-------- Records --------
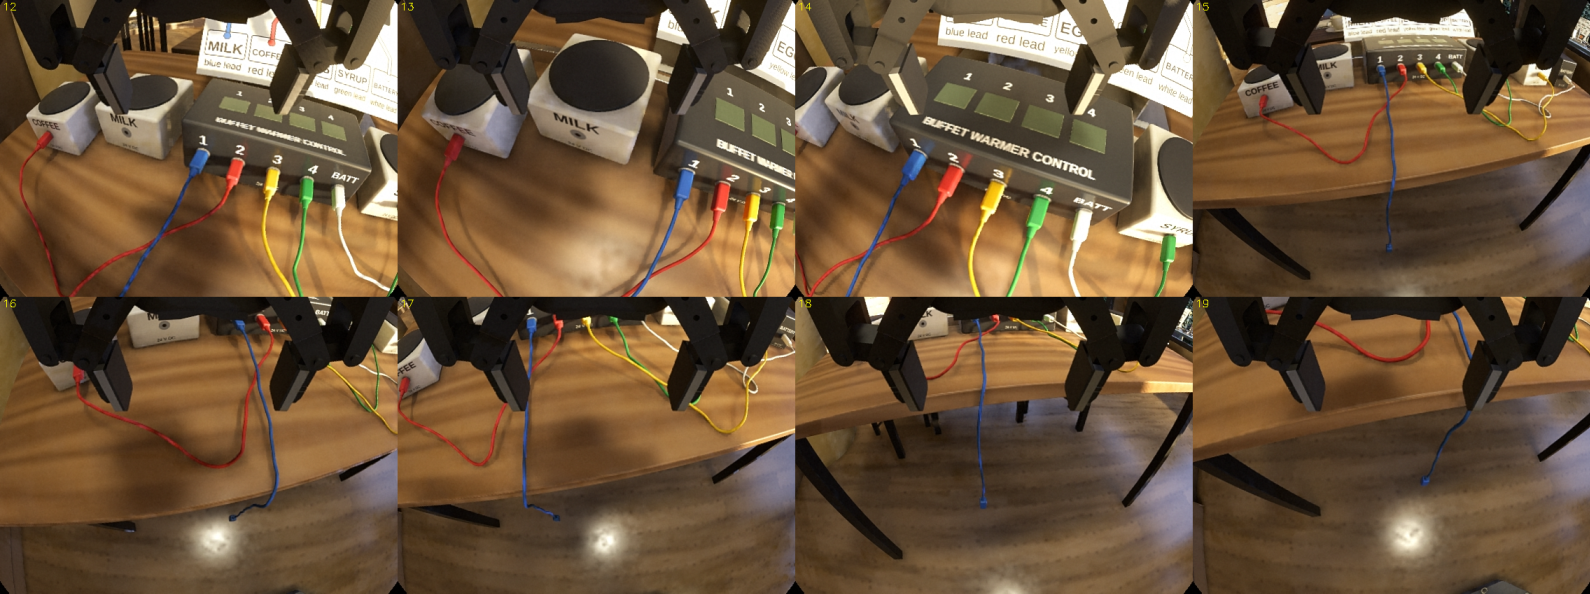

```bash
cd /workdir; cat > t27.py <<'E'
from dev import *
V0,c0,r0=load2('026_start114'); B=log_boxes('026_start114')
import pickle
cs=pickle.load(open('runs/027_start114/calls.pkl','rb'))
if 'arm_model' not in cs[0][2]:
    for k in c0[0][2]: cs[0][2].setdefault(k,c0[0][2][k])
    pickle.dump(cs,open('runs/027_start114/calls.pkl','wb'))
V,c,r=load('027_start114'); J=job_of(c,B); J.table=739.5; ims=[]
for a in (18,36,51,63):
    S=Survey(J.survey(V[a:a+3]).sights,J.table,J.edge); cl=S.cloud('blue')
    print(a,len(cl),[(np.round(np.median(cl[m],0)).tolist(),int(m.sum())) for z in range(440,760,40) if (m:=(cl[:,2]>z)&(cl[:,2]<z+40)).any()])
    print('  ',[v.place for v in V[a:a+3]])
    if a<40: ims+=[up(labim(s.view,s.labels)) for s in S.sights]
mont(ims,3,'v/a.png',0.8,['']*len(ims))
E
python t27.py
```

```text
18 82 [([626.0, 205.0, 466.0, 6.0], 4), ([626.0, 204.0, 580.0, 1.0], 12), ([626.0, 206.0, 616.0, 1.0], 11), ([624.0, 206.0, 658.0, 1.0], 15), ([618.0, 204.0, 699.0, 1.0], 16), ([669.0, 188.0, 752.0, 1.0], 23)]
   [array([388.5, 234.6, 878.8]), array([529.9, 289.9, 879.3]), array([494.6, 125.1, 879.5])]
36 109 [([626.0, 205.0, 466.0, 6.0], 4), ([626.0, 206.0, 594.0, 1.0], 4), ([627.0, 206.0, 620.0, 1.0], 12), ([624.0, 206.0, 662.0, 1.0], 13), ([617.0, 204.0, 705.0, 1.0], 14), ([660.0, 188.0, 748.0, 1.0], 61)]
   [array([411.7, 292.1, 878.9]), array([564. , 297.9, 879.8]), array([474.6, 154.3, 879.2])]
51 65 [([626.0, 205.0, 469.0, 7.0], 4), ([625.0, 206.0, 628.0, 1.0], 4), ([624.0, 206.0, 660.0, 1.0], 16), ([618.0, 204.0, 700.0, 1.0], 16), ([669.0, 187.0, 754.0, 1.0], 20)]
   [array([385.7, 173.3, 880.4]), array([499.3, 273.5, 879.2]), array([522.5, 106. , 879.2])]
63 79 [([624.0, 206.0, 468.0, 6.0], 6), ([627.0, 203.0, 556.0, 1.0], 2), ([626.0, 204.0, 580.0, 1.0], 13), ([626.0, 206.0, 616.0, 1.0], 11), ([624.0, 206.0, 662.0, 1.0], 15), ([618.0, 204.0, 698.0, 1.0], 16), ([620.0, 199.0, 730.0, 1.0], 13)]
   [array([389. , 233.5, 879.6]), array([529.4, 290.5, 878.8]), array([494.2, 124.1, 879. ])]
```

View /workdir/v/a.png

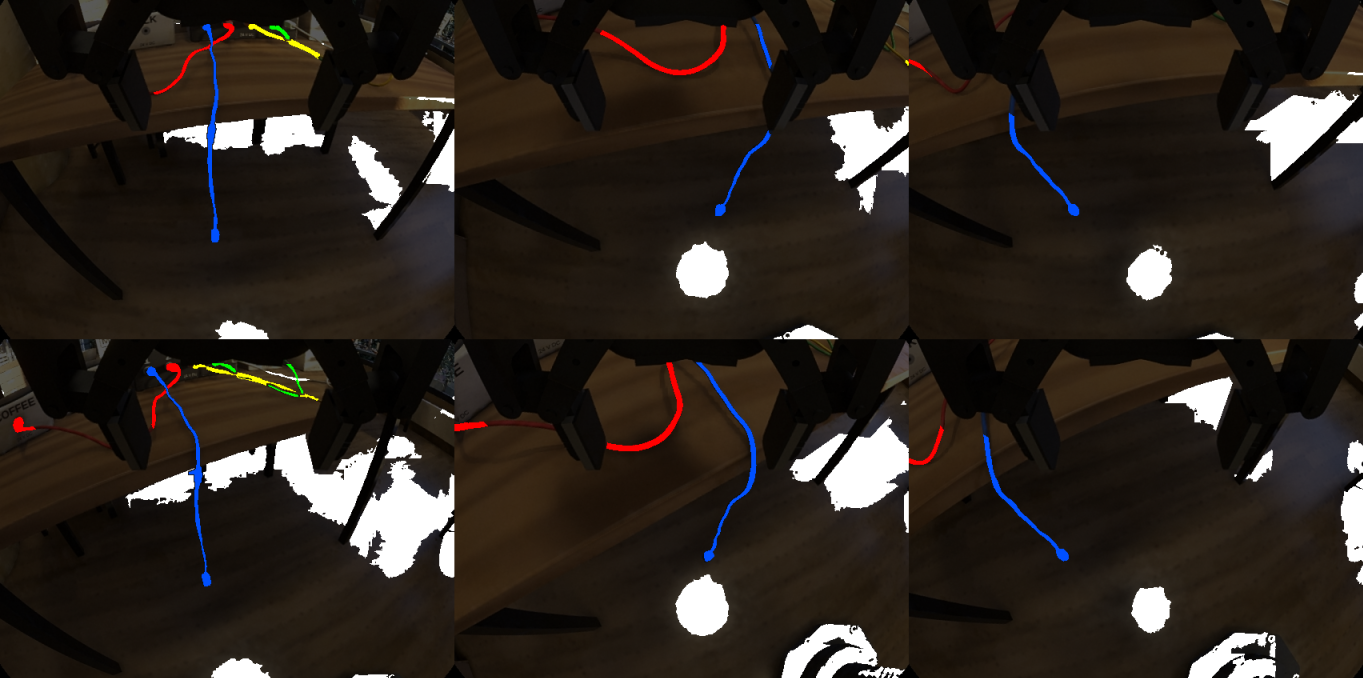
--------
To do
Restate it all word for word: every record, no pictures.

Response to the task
```bash
cd /workdir; cat > t27.py <<'E'
from dev import *
V0,c0,r0=load2('026_start114'); B=log_boxes('026_start114')
import pickle
cs=pickle.load(open('runs/027_start114/calls.pkl','rb'))
if 'arm_model' not in cs[0][2]:
    for k in c0[0][2]: cs[0][2].setdefault(k,c0[0][2][k])
    pickle.dump(cs,open('runs/027_start114/calls.pkl','wb'))
V,c,r=load('027_start114'); J=job_of(c,B); J.table=739.5; ims=[]
for a in (18,36,51,63):
    S=Survey(J.survey(V[a:a+3]).sights,J.table,J.edge); cl=S.cloud('blue')
    print(a,len(cl),[(np.round(np.median(cl[m],0)).tolist(),int(m.sum())) for z in range(440,760,40) if (m:=(cl[:,2]>z)&(cl[:,2]<z+40)).any()])
    print('  ',[v.place for v in V[a:a+3]])
    if a<40: ims+=[up(labim(s.view,s.labels)) for s in S.sights]
mont(ims,3,'v/a.png',0.8,['']*len(ims))
E
python t27.py
```

```text
18 82 [([626.0, 205.0, 466.0, 6.0], 4), ([626.0, 204.0, 580.0, 1.0], 12), ([626.0, 206.0, 616.0, 1.0], 11), ([624.0, 206.0, 658.0, 1.0], 15), ([618.0, 204.0, 699.0, 1.0], 16), ([669.0, 188.0, 752.0, 1.0], 23)]
   [array([388.5, 234.6, 878.8]), array([529.9, 289.9, 879.3]), array([494.6, 125.1, 879.5])]
36 109 [([626.0, 205.0, 466.0, 6.0], 4), ([626.0, 206.0, 594.0, 1.0], 4), ([627.0, 206.0, 620.0, 1.0], 12), ([624.0, 206.0, 662.0, 1.0], 13), ([617.0, 204.0, 705.0, 1.0], 14), ([660.0, 188.0, 748.0, 1.0], 61)]
   [array([411.7, 292.1, 878.9]), array([564. , 297.9, 879.8]), array([474.6, 154.3, 879.2])]
51 65 [([626.0, 205.0, 469.0, 7.0], 4), ([625.0, 206.0, 628.0, 1.0], 4), ([624.0, 206.0, 660.0, 1.0], 16), ([618.0, 204.0, 700.0, 1.0], 16), ([669.0, 187.0, 754.0, 1.0], 20)]
   [array([385.7, 173.3, 880.4]), array([499.3, 273.5, 879.2]), array([522.5, 106. , 879.2])]
63 79 [([624.0, 206.0, 468.0, 6.0], 6), ([627.0, 203.0, 556.0, 1.0], 2), ([626.0, 204.0, 580.0, 1.0], 13), ([626.0, 206.0, 616.0, 1.0], 11), ([624.0, 206.0, 662.0, 1.0], 15), ([618.0, 204.0, 698.0, 1.0], 16), ([620.0, 199.0, 730.0, 1.0], 13)]
   [array([389. , 233.5, 879.6]), array([529.4, 290.5, 878.8]), array([494.2, 124.1, 879. ])]
```

View /workdir/v/a.png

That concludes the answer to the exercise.